Incluido en la prestigiosa “Biblioteca de Literatura Universal”, excelente iniciativa de la fundación homónima, aparece ahora este magnífico volumen, único en España, que recoge obras esenciales de varios de estos autores tan singulares denominados con cierta imprecisión “moralistas franceses”. El término agrupa a escritores –más bien, pensadores– que florecieron en Francia, en principio, durante los siglos XVII y XVIII, hasta la época de la Revolución. El gran Montaigne, el inventor del “ensayo”, inspiró el tipo de reflexión que profesaron; esto es, un pensamiento objetivo centrado en lo humano antes que en lo divino, en el aquí y el ahora en lugar de en el más allá. Huyeron del tratado de larga extensión, de las especulaciones ociosas y, para expresar sus pensamientos, prefirieron abrazar formas breves: máximas, aforismos o esbozos y apuntes “abiertos” que buscan la complicidad del lector inteligente para ser comprendidos, a veces de momento y, a menudo tras varias lecturas. Todos ellos fueron además grandes estilistas que han dejado una honda huella en la literatura francesa posterior.
Se los denominó “moralistas” ya en el siglo XX, y no porque moralicen y censuren, cual clérigos de catecismo y látigo, sino porque el foco de su interés se centra con predilección en las costumbres (“mores”) de su siglo; en los modos de vivir, actuar y relacionarse de los hombres y mujeres pertenecientes a una sociedad civilizada.

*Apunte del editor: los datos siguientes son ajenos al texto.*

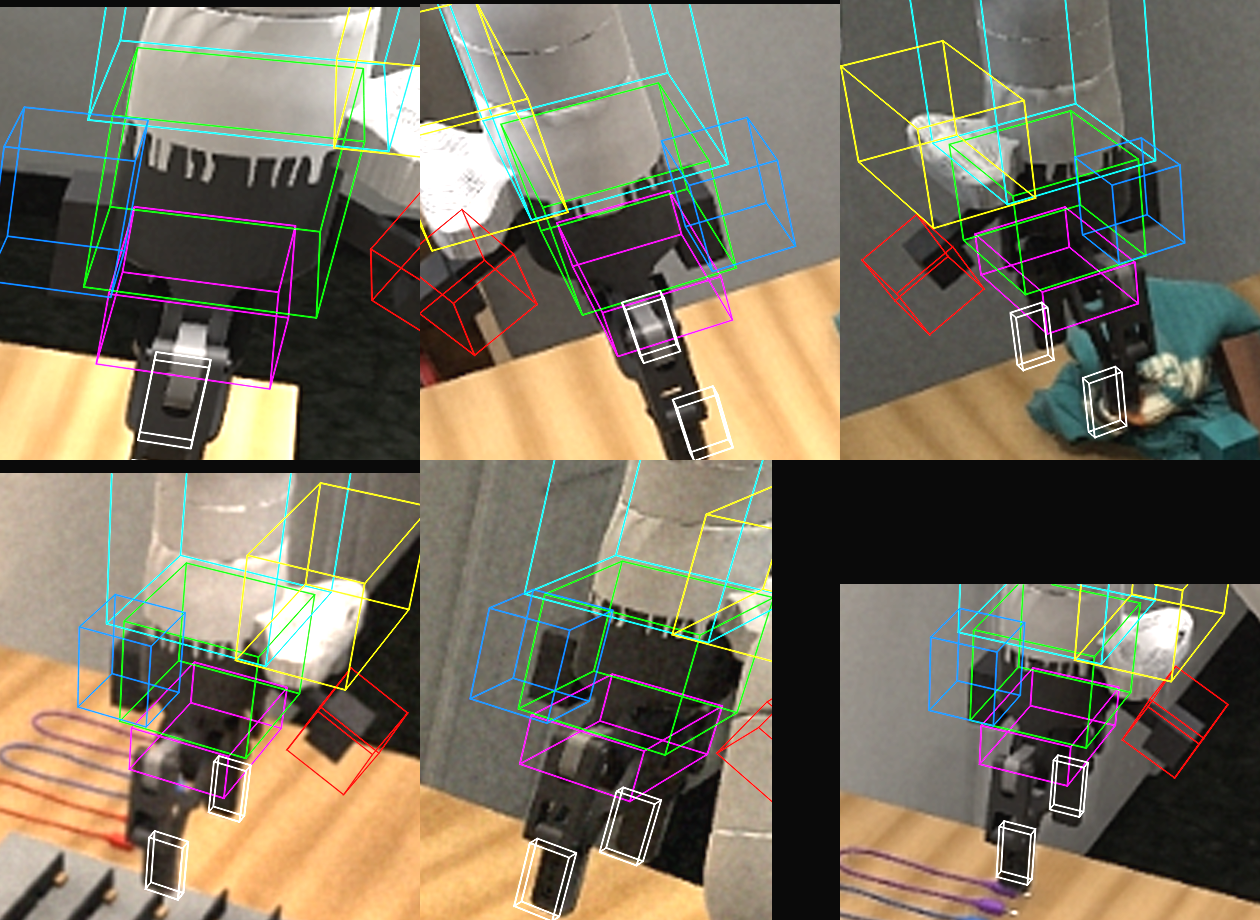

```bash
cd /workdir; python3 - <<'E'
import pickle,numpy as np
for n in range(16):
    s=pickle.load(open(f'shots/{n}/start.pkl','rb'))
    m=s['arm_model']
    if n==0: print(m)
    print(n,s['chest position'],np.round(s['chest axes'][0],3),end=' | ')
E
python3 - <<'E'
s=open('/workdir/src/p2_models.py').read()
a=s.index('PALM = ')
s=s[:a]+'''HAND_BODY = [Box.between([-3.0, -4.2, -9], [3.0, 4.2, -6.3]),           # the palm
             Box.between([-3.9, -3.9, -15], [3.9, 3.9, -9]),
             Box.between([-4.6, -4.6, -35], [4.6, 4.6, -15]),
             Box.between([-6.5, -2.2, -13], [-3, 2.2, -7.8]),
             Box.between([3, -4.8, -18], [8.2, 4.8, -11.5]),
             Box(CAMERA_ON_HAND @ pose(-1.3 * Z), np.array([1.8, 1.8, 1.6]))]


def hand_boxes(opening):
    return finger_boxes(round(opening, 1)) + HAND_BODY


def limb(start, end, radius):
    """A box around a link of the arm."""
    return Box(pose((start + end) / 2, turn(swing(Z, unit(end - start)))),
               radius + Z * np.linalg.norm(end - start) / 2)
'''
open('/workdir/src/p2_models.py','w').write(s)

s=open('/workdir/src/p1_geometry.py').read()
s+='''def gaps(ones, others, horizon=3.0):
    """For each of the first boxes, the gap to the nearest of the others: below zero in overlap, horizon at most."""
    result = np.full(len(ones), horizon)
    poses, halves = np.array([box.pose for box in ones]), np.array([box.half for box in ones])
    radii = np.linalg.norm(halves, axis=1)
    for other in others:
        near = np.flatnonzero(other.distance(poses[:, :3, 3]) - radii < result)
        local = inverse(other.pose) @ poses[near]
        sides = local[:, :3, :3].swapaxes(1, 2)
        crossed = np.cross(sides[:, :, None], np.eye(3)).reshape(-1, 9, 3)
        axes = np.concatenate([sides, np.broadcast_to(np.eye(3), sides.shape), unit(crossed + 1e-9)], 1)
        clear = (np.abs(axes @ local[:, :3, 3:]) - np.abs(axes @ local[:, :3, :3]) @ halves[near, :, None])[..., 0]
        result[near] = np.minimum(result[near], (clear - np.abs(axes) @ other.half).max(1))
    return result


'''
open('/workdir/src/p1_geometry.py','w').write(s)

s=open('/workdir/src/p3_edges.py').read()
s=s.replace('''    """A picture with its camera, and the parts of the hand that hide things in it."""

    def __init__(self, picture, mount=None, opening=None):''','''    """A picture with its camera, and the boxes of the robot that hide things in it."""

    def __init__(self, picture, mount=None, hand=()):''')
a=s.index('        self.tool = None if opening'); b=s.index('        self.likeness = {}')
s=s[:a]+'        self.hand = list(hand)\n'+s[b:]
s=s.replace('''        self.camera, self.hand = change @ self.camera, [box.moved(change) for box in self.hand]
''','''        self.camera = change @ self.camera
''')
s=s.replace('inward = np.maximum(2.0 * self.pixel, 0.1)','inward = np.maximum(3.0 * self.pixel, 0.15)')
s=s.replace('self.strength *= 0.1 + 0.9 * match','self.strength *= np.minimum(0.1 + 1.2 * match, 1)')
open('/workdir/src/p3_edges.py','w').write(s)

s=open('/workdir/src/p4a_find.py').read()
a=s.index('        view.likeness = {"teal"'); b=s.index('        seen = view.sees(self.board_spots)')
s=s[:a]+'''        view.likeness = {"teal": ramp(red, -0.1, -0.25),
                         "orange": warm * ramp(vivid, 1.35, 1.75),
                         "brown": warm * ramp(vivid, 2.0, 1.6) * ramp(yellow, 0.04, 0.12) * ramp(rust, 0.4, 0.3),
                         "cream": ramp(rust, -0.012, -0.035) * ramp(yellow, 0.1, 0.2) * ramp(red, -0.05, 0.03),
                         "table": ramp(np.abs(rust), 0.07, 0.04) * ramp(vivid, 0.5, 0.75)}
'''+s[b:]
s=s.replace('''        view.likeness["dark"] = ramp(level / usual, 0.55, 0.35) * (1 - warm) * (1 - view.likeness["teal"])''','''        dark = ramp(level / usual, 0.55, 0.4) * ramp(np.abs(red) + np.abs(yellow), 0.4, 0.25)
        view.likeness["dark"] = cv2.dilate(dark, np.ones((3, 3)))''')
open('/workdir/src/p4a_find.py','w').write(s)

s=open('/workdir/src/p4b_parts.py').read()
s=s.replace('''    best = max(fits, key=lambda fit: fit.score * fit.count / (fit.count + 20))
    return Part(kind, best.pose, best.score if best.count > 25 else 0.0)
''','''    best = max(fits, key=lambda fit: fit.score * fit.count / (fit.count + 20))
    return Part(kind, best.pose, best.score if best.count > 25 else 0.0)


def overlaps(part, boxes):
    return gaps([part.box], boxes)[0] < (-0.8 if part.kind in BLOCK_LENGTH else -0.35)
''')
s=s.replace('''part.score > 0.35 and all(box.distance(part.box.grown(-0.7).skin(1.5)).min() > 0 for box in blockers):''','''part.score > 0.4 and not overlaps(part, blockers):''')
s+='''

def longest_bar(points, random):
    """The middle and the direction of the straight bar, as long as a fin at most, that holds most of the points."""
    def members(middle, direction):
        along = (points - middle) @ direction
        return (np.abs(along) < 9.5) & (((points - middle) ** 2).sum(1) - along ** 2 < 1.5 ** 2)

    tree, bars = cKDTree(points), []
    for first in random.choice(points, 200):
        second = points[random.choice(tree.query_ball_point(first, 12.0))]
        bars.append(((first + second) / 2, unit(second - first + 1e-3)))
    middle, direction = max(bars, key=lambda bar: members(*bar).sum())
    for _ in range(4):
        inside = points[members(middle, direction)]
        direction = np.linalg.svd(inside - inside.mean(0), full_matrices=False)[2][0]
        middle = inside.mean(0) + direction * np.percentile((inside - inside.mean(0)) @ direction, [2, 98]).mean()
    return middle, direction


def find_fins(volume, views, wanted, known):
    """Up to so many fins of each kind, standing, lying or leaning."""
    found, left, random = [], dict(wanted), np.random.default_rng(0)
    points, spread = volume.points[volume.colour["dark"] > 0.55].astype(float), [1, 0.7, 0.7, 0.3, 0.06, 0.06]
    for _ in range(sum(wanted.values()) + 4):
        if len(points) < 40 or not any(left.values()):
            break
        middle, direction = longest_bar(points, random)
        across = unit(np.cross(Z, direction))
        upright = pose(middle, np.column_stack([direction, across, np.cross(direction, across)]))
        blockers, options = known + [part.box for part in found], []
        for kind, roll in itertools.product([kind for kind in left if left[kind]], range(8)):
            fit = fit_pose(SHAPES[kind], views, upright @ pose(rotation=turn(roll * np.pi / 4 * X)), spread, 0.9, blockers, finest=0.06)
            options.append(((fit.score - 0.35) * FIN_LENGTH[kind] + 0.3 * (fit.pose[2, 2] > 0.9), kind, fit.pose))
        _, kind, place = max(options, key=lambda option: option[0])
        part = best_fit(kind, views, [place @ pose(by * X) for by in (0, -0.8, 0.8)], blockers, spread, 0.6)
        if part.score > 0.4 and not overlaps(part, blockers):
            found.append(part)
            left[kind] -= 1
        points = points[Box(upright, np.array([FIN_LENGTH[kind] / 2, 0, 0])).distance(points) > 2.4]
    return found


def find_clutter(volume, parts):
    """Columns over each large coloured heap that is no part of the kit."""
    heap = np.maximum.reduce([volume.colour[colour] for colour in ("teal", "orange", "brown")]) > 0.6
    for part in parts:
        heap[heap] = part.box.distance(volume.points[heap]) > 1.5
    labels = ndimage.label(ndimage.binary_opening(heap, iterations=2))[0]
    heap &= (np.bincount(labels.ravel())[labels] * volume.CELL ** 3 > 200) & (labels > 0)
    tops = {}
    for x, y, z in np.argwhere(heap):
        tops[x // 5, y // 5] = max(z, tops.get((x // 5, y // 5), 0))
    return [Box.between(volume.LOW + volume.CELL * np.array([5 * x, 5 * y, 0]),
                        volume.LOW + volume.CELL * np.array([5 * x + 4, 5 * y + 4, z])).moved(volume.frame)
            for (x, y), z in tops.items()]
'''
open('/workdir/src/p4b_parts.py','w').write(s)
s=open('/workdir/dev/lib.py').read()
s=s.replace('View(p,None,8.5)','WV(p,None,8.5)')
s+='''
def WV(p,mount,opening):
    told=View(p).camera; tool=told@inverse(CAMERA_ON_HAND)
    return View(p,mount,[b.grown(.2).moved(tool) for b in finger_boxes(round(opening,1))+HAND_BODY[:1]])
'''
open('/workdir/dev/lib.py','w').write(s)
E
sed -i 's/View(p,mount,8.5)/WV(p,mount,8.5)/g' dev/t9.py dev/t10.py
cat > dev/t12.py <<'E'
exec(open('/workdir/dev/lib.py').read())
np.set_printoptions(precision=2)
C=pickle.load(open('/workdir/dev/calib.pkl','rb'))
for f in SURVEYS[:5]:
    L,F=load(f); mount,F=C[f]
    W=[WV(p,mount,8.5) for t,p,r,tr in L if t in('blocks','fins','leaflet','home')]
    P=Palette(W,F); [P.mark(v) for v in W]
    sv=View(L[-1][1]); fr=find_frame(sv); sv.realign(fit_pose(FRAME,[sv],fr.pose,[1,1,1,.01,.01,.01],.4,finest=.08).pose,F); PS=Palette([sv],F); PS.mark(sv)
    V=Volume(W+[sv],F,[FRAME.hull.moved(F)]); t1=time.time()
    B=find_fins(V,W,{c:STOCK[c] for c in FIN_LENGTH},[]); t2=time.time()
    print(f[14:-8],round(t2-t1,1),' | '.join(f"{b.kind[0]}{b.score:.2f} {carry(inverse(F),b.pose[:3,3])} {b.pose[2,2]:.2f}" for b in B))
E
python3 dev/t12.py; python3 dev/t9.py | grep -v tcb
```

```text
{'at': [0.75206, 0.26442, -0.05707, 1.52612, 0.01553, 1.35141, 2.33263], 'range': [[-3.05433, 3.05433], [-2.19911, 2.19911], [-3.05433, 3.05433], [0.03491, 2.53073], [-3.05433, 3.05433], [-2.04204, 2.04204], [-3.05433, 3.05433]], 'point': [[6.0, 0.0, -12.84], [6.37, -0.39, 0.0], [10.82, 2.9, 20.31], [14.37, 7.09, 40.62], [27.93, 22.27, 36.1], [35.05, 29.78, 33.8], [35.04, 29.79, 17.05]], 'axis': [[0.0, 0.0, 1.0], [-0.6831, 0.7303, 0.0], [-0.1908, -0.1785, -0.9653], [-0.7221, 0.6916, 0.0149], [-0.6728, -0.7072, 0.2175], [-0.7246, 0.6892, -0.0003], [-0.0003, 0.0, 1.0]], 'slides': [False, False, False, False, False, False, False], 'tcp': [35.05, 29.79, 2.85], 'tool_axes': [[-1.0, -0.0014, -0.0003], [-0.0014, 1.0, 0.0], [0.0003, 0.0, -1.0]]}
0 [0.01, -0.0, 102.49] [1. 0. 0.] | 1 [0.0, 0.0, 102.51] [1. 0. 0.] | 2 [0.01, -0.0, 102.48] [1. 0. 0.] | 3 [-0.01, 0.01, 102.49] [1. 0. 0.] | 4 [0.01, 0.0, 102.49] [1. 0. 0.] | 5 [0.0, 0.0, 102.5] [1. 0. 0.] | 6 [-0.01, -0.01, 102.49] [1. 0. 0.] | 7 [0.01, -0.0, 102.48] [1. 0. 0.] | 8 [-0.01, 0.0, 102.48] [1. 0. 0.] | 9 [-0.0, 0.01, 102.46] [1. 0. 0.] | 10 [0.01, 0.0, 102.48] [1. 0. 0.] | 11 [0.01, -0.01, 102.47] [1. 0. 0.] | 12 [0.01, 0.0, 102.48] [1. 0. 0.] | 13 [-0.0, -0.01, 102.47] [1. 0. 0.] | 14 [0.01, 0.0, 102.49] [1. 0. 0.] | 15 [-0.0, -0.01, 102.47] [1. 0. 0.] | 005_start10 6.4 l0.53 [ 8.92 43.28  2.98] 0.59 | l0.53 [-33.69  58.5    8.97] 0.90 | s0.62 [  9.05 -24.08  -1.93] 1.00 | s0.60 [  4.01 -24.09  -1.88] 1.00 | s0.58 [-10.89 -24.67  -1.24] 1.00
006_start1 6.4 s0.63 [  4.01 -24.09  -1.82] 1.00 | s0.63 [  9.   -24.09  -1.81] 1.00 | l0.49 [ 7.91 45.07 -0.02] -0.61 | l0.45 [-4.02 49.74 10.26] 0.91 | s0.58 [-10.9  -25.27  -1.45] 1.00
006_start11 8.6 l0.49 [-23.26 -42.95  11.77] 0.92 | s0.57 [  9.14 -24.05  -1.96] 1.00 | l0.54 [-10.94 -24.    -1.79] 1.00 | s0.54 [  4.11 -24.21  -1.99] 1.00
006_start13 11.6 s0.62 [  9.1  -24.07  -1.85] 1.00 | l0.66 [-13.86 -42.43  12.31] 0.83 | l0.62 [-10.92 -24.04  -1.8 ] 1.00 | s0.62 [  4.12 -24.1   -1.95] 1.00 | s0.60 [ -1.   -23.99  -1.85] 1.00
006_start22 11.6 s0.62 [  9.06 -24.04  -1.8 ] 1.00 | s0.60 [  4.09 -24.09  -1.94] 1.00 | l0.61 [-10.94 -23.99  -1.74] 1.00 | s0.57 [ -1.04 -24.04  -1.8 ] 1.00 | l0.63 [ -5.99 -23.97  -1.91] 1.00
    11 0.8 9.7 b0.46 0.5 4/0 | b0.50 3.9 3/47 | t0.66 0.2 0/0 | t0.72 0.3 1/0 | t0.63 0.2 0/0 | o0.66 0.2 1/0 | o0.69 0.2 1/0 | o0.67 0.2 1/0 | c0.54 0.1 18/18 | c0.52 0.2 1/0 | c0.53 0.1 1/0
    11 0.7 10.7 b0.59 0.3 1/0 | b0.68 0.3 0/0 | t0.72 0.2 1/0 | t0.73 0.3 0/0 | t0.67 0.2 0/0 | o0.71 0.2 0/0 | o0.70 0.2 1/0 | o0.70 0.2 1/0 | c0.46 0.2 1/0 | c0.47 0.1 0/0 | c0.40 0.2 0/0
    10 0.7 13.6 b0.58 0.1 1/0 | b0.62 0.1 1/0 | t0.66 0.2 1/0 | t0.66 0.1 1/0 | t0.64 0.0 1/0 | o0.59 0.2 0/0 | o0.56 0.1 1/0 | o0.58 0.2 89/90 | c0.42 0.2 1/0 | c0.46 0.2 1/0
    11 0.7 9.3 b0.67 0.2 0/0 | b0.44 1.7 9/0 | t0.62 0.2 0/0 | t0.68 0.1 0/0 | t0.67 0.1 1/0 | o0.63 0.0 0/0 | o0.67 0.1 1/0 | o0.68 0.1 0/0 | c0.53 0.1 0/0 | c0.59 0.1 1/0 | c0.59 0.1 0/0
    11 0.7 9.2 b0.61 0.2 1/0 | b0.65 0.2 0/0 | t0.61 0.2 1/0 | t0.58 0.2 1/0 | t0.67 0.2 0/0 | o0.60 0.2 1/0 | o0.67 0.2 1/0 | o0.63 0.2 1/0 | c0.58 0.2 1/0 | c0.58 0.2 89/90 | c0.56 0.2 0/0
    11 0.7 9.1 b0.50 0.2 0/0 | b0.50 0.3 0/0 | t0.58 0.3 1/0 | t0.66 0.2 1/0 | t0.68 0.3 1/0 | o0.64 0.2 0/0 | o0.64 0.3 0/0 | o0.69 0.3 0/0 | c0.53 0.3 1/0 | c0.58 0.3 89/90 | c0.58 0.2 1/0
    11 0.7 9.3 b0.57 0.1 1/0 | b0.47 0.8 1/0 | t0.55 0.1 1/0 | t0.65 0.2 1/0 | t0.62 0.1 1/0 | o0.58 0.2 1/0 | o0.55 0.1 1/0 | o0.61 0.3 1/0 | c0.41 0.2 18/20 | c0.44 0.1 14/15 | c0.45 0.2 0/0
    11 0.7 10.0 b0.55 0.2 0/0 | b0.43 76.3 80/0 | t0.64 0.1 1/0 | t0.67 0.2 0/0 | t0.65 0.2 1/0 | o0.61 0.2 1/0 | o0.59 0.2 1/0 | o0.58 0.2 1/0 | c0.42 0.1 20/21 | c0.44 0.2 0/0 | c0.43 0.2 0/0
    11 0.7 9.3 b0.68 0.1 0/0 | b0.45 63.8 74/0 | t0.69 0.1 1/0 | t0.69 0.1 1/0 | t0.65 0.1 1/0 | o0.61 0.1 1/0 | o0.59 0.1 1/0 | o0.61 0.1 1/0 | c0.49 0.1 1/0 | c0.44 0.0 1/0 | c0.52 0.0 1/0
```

Un perspicaz observador hallará en la Corte y en el salón mundano, en las costumbres íntimas y familiares, en el trato entre iguales y en el de las distintas clases sociales, abundantes estímulos para reflexionar sobre el carácter de sus congéneres, sus anhelos, sus virtudes y sus vicios. Los moralistas, conocidos también como “anatomistas del corazón” y “filósofos de la vida” fueron algo así como psicólogos sin clínica predecesores de Freud, en el sentido de que, sorprendidos ante las debilidades y la grandeza humanas, ejercieron como “maestros de la sospecha” al rebuscar en las apariencias y vanidades los motivos ocultos que las originan. El hombre no es bueno ni malo por naturaleza, sino una criatura zarandeada por sus pasiones, ingobernables mediante la razón, que sólo puede frenarlas de manera provisional. Cautivos de los celos, la envidia, la maledicencia, la soberbia, la melancolía y demás vicios del “amor propio” –el “yo odioso”, como lo calificó Pascal, uno de sus más despiadados críticos–, los seres humanos también poseen virtudes y buen corazón en el trato con los demás y consigo mismos. Diagnosticar el estado del alma –un término muy querido por los moralistas– desde la observación y la experiencia y no juzgar fue la tarea esencial de estos autores. Goethe, Schopenhauer, Nietzsche o Canetti, y en España Ortega y Pla fueron asiduos lectores de los moralistas: en ellos, dignos herederos de los grandes autores de la Antigüedad clásica, encontraron más de cuanto es necesario para enfrentarse a la gran tarea de conocer a los seres humanos, de analizar el anverso y el reverso de la invariable condición humana: ingenio e inteligencia, cuando menos.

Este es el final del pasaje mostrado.